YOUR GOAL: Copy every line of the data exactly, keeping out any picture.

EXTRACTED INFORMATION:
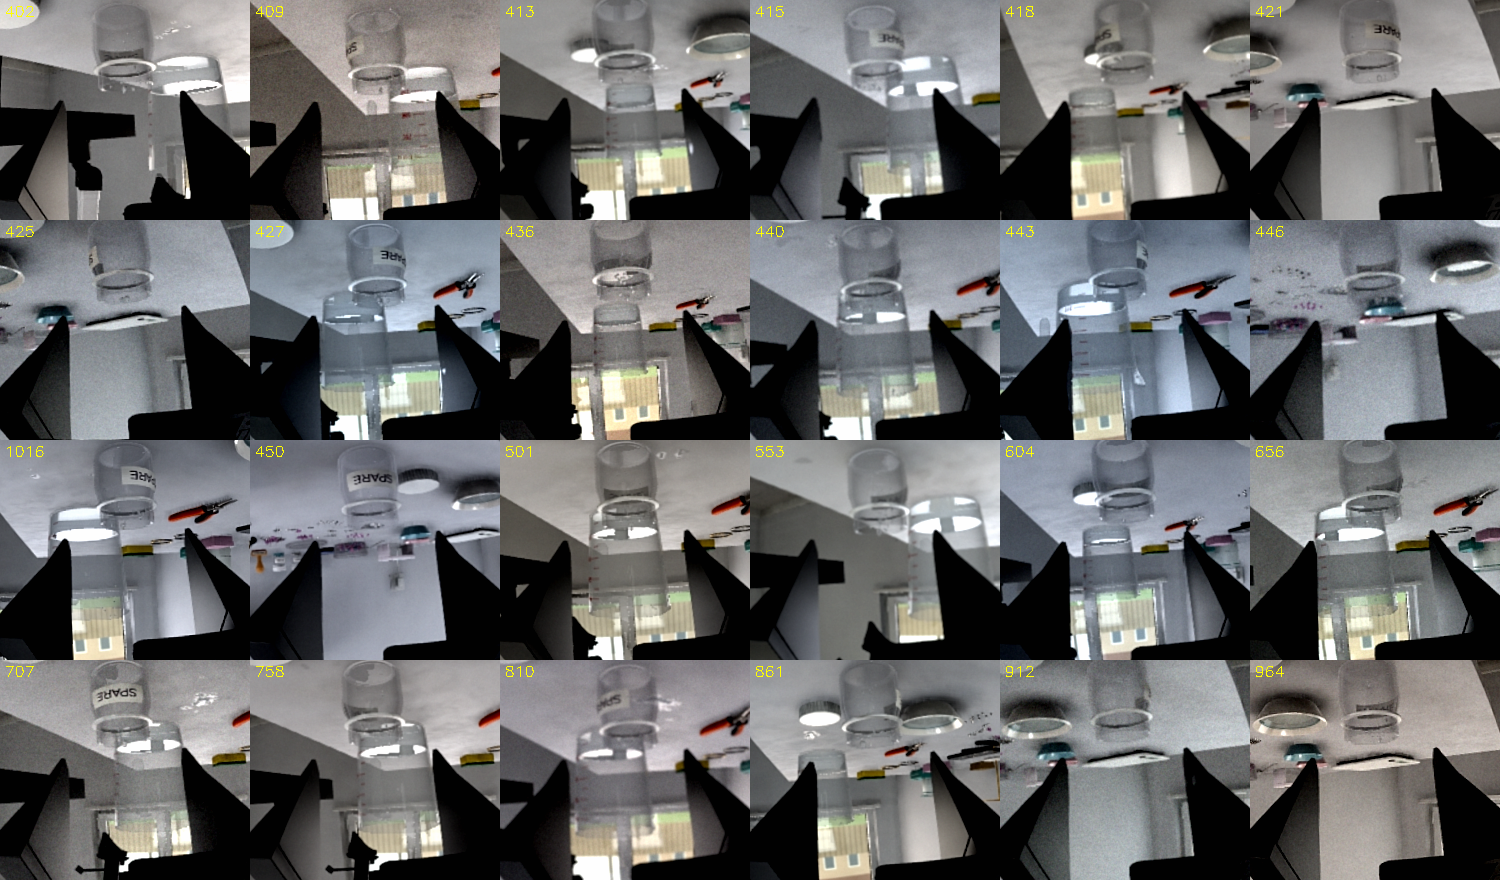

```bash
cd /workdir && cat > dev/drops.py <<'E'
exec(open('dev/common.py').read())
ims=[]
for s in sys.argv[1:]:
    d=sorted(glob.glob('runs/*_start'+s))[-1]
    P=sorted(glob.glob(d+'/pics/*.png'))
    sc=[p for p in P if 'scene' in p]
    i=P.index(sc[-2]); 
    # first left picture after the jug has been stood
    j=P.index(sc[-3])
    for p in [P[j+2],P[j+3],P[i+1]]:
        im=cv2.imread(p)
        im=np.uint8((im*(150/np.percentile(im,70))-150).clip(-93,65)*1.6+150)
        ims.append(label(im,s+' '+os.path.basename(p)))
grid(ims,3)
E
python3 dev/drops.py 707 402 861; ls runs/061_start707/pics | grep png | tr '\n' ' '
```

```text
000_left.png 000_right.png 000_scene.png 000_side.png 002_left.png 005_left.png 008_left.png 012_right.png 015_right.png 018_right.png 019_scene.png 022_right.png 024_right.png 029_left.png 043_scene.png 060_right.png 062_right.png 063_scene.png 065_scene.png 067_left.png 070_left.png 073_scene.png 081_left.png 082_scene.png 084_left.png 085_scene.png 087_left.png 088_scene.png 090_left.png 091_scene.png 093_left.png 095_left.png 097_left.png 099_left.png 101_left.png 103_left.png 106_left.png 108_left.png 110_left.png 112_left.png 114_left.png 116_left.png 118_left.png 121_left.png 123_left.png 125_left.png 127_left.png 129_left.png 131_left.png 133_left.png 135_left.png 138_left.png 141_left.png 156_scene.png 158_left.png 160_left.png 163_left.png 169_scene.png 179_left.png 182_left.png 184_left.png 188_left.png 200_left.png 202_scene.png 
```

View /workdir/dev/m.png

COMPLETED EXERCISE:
```bash
cd /workdir && cat > dev/drops.py <<'E'
exec(open('dev/common.py').read())
ims=[]
for s in sys.argv[1:]:
    d=sorted(glob.glob('runs/*_start'+s))[-1]
    P=sorted(glob.glob(d+'/pics/*.png'))
    sc=[p for p in P if 'scene' in p]
    i=P.index(sc[-2]); 
    # first left picture after the jug has been stood
    j=P.index(sc[-3])
    for p in [P[j+2],P[j+3],P[i+1]]:
        im=cv2.imread(p)
        im=np.uint8((im*(150/np.percentile(im,70))-150).clip(-93,65)*1.6+150)
        ims.append(label(im,s+' '+os.path.basename(p)))
grid(ims,3)
E
python3 dev/drops.py 707 402 861; ls runs/061_start707/pics | grep png | tr '\n' ' '
```

```text
000_left.png 000_right.png 000_scene.png 000_side.png 002_left.png 005_left.png 008_left.png 012_right.png 015_right.png 018_right.png 019_scene.png 022_right.png 024_right.png 029_left.png 043_scene.png 060_right.png 062_right.png 063_scene.png 065_scene.png 067_left.png 070_left.png 073_scene.png 081_left.png 082_scene.png 084_left.png 085_scene.png 087_left.png 088_scene.png 090_left.png 091_scene.png 093_left.png 095_left.png 097_left.png 099_left.png 101_left.png 103_left.png 106_left.png 108_left.png 110_left.png 112_left.png 114_left.png 116_left.png 118_left.png 121_left.png 123_left.png 125_left.png 127_left.png 129_left.png 131_left.png 133_left.png 135_left.png 138_left.png 141_left.png 156_scene.png 158_left.png 160_left.png 163_left.png 169_scene.png 179_left.png 182_left.png 184_left.png 188_left.png 200_left.png 202_scene.png 
```

View /workdir/dev/m.png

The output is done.